Rylan Meilutis edited this page Apr 13, 2026 · 4 revisions

Testing

This page describes the test layers in this repo, what each layer covers, and how to collect local coverage numbers.

Recommended top-level command

For normal local validation, use:

./build.py test

That runs:

  • strict cargo clippy -D warnings checks for the default host build, the python feature build, and the embedded-feature build when the matching cross toolchain exists
  • cargo test --features timesync
  • a short Criterion benchmark smoke pass
  • cargo build --features python
  • embedded build validation when the target toolchain is available

Test layers

The repo intentionally uses several layers instead of relying on one giant end-to-end test.

Unit tests

The unit tests live primarily in src/tests.rs.

They cover:

  • packet construction, validation, serialization, and deserialization
  • queue behavior, timeout budgeting, and dedupe
  • runtime routing policy, typed routes, route selection modes, and discovery-informed forwarding
  • router and relay reliable-delivery internals
  • C ABI behavior that can be exercised directly from Rust tests
  • time-sync internals when the timesync feature is enabled

These are the fastest feedback loop and are the main regression net for routing/reliability logic.

Rust system tests

The Rust system tests live under tests/rust-system-test/.

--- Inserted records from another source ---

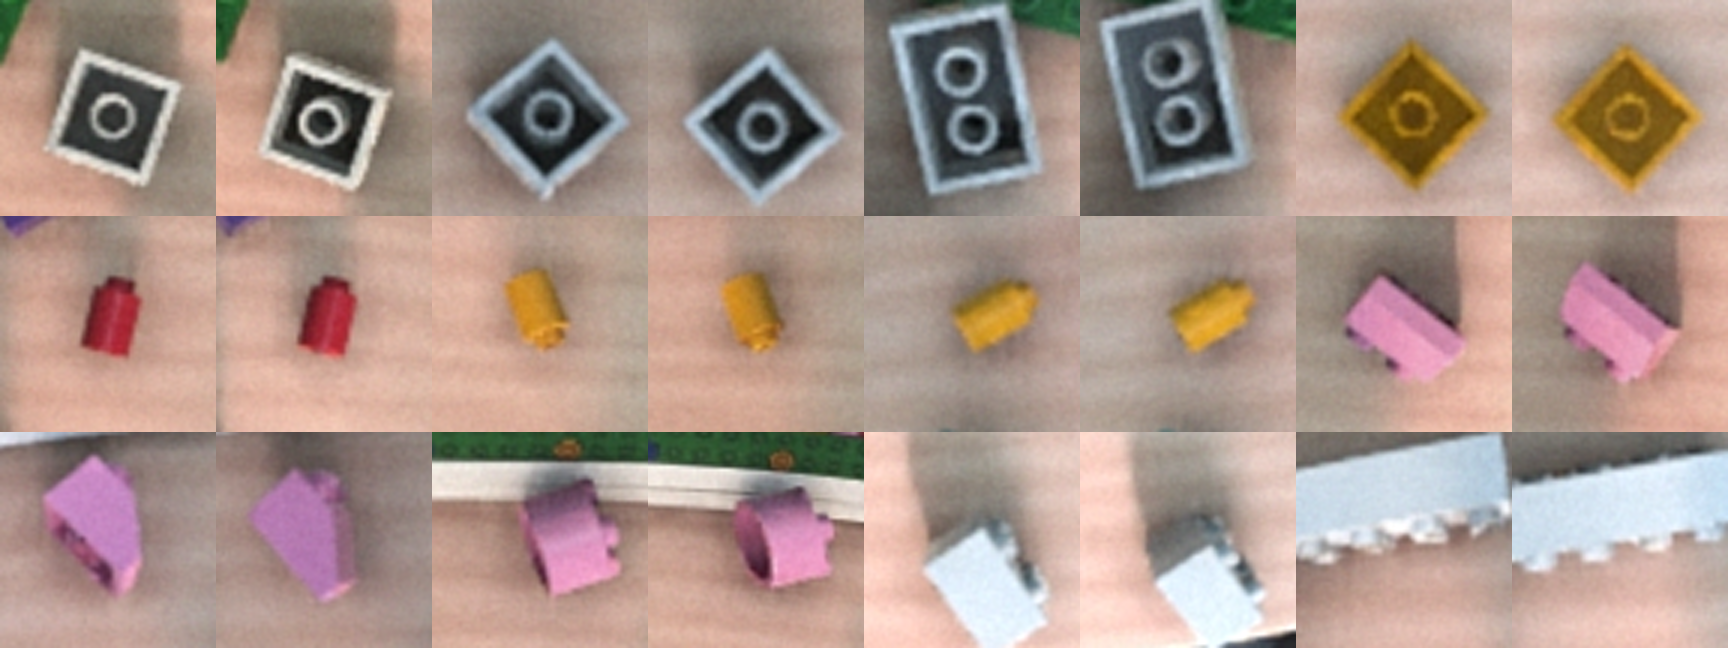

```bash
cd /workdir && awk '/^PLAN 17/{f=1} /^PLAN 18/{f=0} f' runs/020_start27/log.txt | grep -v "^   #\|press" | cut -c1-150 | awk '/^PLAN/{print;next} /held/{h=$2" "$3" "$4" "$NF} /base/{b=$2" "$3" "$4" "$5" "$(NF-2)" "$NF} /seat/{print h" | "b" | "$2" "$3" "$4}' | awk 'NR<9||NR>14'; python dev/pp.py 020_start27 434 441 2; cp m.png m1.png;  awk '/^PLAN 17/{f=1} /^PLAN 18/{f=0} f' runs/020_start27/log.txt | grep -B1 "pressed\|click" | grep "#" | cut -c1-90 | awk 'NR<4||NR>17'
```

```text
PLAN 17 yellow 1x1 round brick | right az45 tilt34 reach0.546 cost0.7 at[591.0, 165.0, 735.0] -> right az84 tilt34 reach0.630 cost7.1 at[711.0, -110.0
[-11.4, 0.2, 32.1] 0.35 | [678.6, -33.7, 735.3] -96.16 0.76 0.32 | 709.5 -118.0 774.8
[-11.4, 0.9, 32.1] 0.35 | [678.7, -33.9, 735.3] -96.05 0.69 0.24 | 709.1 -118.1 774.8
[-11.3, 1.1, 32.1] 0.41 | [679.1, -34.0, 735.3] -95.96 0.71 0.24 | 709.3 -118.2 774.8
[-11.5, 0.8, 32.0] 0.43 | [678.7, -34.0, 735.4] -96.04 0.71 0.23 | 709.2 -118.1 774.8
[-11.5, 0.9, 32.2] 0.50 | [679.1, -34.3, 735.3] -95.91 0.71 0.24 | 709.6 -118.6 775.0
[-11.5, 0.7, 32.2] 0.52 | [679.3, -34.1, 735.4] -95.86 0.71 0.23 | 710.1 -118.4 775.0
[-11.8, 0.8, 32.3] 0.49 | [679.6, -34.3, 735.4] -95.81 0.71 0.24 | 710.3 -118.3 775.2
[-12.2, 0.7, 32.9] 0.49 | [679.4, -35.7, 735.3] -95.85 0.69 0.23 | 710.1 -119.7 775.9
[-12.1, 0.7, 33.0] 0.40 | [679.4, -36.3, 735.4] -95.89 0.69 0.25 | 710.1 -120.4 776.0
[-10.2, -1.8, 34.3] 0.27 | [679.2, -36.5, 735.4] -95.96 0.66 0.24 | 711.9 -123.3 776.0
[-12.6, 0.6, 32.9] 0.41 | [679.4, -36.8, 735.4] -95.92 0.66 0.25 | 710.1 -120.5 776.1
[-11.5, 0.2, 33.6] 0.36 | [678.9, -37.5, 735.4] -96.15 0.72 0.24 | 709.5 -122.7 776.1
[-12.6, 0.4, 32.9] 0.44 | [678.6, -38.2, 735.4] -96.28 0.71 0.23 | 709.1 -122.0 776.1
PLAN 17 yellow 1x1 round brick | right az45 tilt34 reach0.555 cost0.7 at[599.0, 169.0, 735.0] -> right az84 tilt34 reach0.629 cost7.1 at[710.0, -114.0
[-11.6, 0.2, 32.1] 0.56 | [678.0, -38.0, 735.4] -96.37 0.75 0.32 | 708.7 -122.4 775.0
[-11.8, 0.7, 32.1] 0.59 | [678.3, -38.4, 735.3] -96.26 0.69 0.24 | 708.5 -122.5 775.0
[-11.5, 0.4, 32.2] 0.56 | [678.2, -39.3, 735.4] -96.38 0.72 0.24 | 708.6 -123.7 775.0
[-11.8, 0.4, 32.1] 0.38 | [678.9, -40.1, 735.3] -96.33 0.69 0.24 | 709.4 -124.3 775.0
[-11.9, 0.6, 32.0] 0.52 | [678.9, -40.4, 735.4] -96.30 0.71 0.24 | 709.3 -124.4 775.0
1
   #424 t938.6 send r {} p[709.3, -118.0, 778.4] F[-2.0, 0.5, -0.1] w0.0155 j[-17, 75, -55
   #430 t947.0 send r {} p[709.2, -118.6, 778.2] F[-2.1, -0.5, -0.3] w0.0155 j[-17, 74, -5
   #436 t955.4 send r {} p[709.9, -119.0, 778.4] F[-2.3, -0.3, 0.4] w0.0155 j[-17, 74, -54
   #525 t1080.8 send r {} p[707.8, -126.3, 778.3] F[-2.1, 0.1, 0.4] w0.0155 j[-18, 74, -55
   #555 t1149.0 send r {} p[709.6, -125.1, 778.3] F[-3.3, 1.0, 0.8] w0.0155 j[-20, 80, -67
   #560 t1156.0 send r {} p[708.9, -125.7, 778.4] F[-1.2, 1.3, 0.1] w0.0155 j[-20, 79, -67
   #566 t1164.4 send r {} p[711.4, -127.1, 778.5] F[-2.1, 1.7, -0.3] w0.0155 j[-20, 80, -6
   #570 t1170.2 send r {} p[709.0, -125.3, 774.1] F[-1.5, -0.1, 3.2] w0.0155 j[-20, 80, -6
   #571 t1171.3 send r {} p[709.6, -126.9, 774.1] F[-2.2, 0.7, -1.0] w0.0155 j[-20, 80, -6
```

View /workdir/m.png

They exercise multi-node flows that are awkward to validate in a single unit test, including:

  • router-to-router serialized links
  • router-to-relay-to-router forwarding
  • discovery convergence and multi-hop routing
  • reliable delivery under dropped frames and retransmit recovery
  • end-to-end reliable acknowledgement routing without flooding unrelated sides
  • time-sync election, failover, and multi-node clock behavior
  • compression and memory-pool behavior

These tests validate behavior closer to how the crate is actually embedded into larger systems.

C system tests

The C system test harness lives in tests/c-system-test/ and executes the generated C ABI through compiled test binaries.

It covers:

  • C API construction and teardown
  • handler registration and logging APIs
  • router and relay side registration
  • multi-node forwarding through the exported ABI
  • discovery and time-sync behavior from the C caller’s point of view

This is the compatibility net for the generated C interface, not just the Rust core.

Benchmark smoke tests

./build.py test also runs short Criterion benchmark smoke passes for:

  • benches/packet_paths.rs
  • benches/router_system_paths.rs

These are not pass/fail performance gates today. They are there to catch obvious pathological regressions in hot paths while still keeping the test command practical for local use.

Reliability coverage

Reliable delivery is covered at multiple levels:

  • unit tests validate per-link ACK/retransmit ordering, unordered delivery, and retransmit queueing
  • relay tests validate multi-hop reliable forwarding
  • Rust system tests validate dropped-frame recovery and end-to-end acknowledgement routing

As of 3.11.0, reliable delivery also includes an end-to-end verification layer on top of the existing per-link reliable transport:

  • the source router keeps an in-flight record for reliable packets it originated
  • each discovered destination holder emits a directed end-to-end acknowledgement when a reliable packet reaches a local handler
  • routers and relays learn reliable return paths from reliable ingress traffic and route those acknowledgements only toward the source side that needs them
  • unrelated sides do not receive those end-to-end acknowledgements
  • system coverage includes a multi-holder regression where one destination ACK is dropped and the source keeps retransmitting only toward that still-outstanding holder
  • unit coverage also verifies that when discovery later ages out a holder, the router drops that holder from the in-flight obligation set and stops treating it as pending
  • relay unit coverage verifies that stale learned holder-ACK state is also removed when discovery expires that holder from the topology view

Coverage numbers

This repo does not currently fail CI on a minimum percentage threshold. Coverage is regression driven rather than percentage gated.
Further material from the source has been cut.